Collecting concert tickets at will call, I became Mr. Orange. I have been drop kicked as the following persons at various venues:  Jack Klieg, Mr. Hans, Jack Alleno, Jack Zees, and Jackowens.

When I retired from the FBI after 30 years as an agent, I was not worried about a bureaucratic snafu in the paper work until I noted the name on the retirement documents:  Jack Owens.  Jack Owens?  Who in the heck is he?


10 thoughts on “What’s In A Name?

  1. Hey Jack, I can relate. I am frequently assumed to be female. One voter told a friend, I don’t know Ashley Curry, but I voted for her. At least I got some of the female votes because of the confusion.

    Once after a late arrival at Quantico, I walked into a dorm room with a young female agent preparing for bed. I said hello and thought this must be the “new bureau”. She did not find that humorous and kicked me out. I went back to the desk and finally was assigned another room.
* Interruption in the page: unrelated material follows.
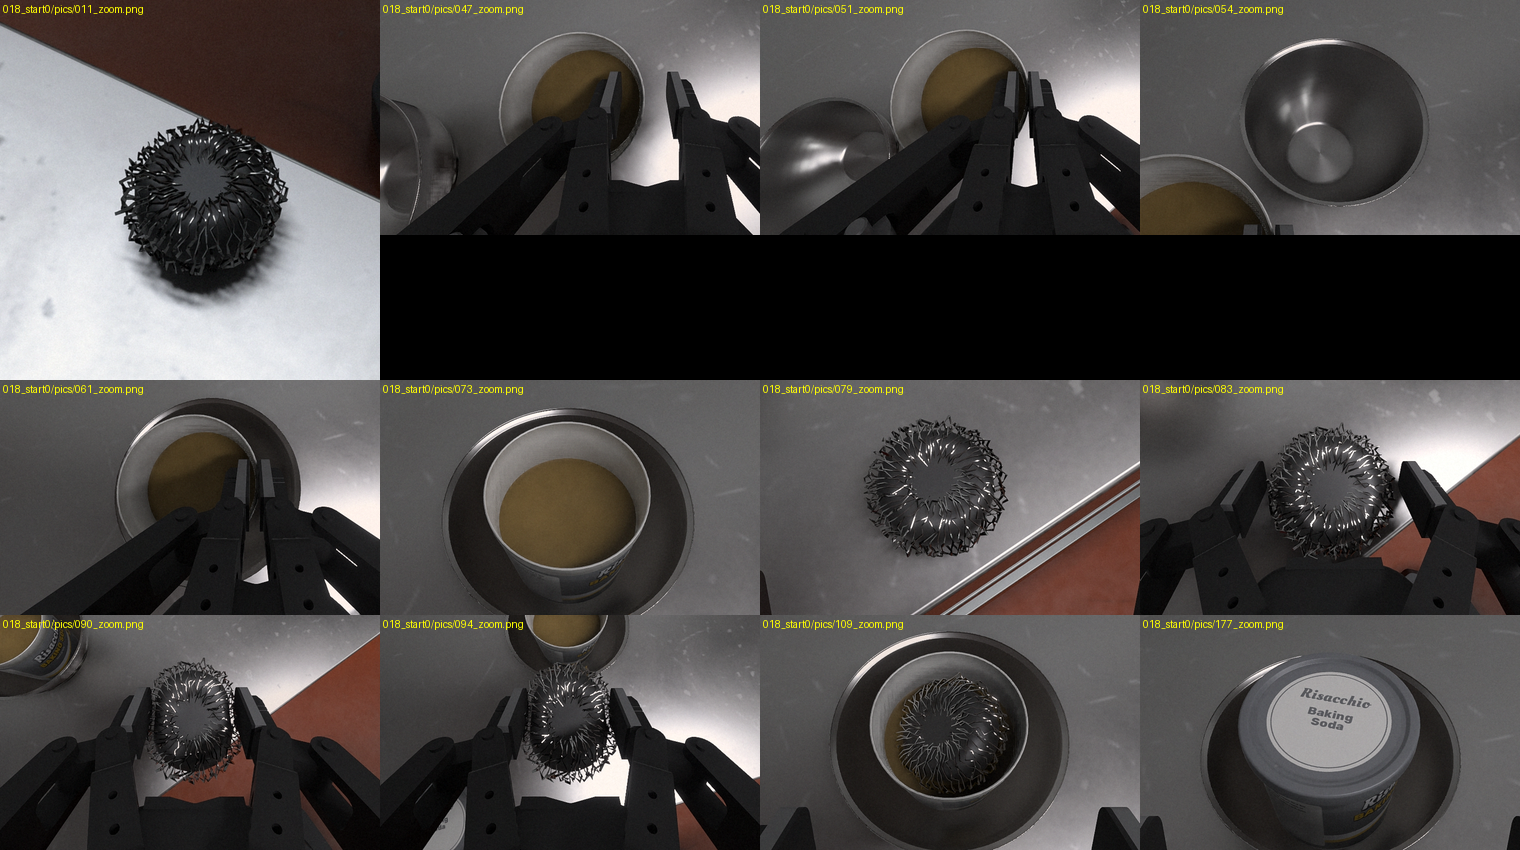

    Enjoy hearing more stories

    Liked by 1 person

  2. Jack, I truly empathize about the mangled name. As I progressed each year in grade school my teachers often called me Helen. I have no idea why since I only got into a bit of trouble in each grade. Surely they didn’t mean ‘hellion’!? Shirley

    Sent from my iPad



  3. Well, I wasn’t that particular young female agent, but I WAS in NAC 78-15 with Ashley! (). As for you, Jack, I always thought of you as Gary. Gary Owens. I just realized that Gary Owens was the announcer on Laugh In…anyway, nice to know you both :-).


  4. I feel your pain. Recently, on a business call, I was asked to repeat my name.

    It’s “Jay”.

    “Jane?” asked the lady on the other end. Typically, I’m especially polite and professional on calls, but this was just ridiculous.

    “Do I sound like a Jane?”

    A mild, less than genuine apology followed. Most often I get “Jake?”, like I snuck in a stealth “K” sound. I get junk mail for James O. Thompson. Have no idea what my middle name is there. Also, inexplicably, “James Miller”.

    I don’t mumble. I don’t stutter. I enunciate. People are “lazy listening,” as I call it.


    1. Hi Jay. You have my complete sympathy and understanding. I also say to myself: I did not number or stutter. I speak clearly. Still my names gets thrown into a mental and verbal meat grinder. The most common is Owen instead of Owens. I have friends who’s last names are Owen, and they are called Owens. What to do?